Question
Via the Shell Method, what is the volume of the solid of revolution formed by revolving a portion of $y=3-x^2$ about the x-axis bounded by $y=0$ and $y=3$.
Context
The answer from Wolfram Alpha leads me to believe the solution is $V=\frac{48\sqrt{3}\pi}{5}$. While I believe that this problem can be solved via the Washer Method, I am interested in how to do solve this problem via the Shell Method.
Work So Far
Shell method formula for finding volume
The formula for volume via the shell method is $V=2\pi\int_a^{b}[r(x)h(x)]\mathrm dx$, where:
- $V$ represents volume;
- $a$ represents the lower bound;
- $b$ represents the upper bound;
- $r(x)$ represent the distance from the axis of rotation to $x$; and
- $h(x)$ represents the height of the solid at $x$.

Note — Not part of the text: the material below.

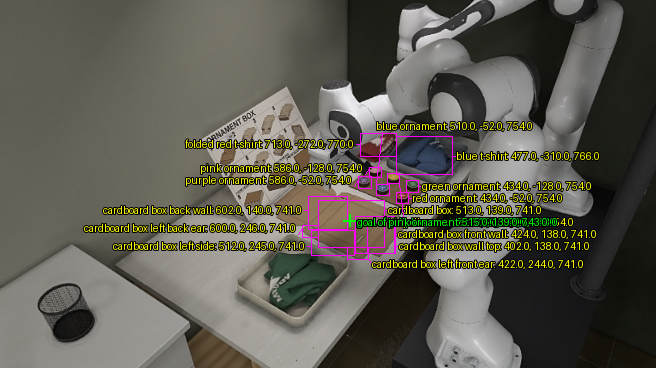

Given that the revolution occurs around the x-axis, I know I need to set the given equation from terms of $x$ into terms of $y$: $V=2\pi\int_a^{b}[r(y)h(y)]\mathrm dy$. When I rewrite the formula to account for this problem, I end up with $V=2\pi\int_0^{3}[y*\sqrt{3-y}]\mathrm dy$.
Use of u-substitution
Via u-substitution, I would set $u=3-y$ and determine two things: $du=-dy$ and $y=3-u$. Rewriting the volume formula with this information reveals:
$$V=2\pi\int_0^{3}[(u-3)*\sqrt{u}]\mathrm du$$
This simplifies to:
$$V=2\pi\int_0^{3}[u^\frac{3}{2}-3u^\frac{1}{2}]\mathrm du$$
Which further simplifies to:
$$V=2\pi*[\frac{2u^\frac{5}{2}}{5}-2u^\frac{3}{2}]\Big|_0^3$$
When I plug $3-y$ for $u$, the formula reaches it final form:
$$V=2\pi*[\frac{2(3-y)^\frac{5}{2}}{5}-2(3-y)^\frac{3}{2}]\Big|_0^3$$
At this point, I'm getting a volume that is nowhere close to $V=\frac{48\sqrt{3}\pi}{5}$. Any help would be much appreciated!
Appendix
This is my first time encountering an equation where $x=\pm\sqrt(3-y)$ with these types of volume problems. For now, I'm blindly ignoring the negative and am not sure if that's a good idea.
Best Answer
There are of course several easier ways to solve this question, but I'll stick to your shell method. You have close to the right answer, but I found two mistakes.
When you change variables from $y$ to $u$, you need to change your bounds (so you would have the integral from 3 to 0, rather than from 0 to 3).
Your height function is only half of what it should be. This is because you ignored the negative square root; you are only counting the height (width in this problem) from the y-axis to the right, rather than from the left side of the rotated surface (the negative square root) to the right.
After those changes, I got the same answer $\dfrac{48\sqrt{3}\pi}{5}$.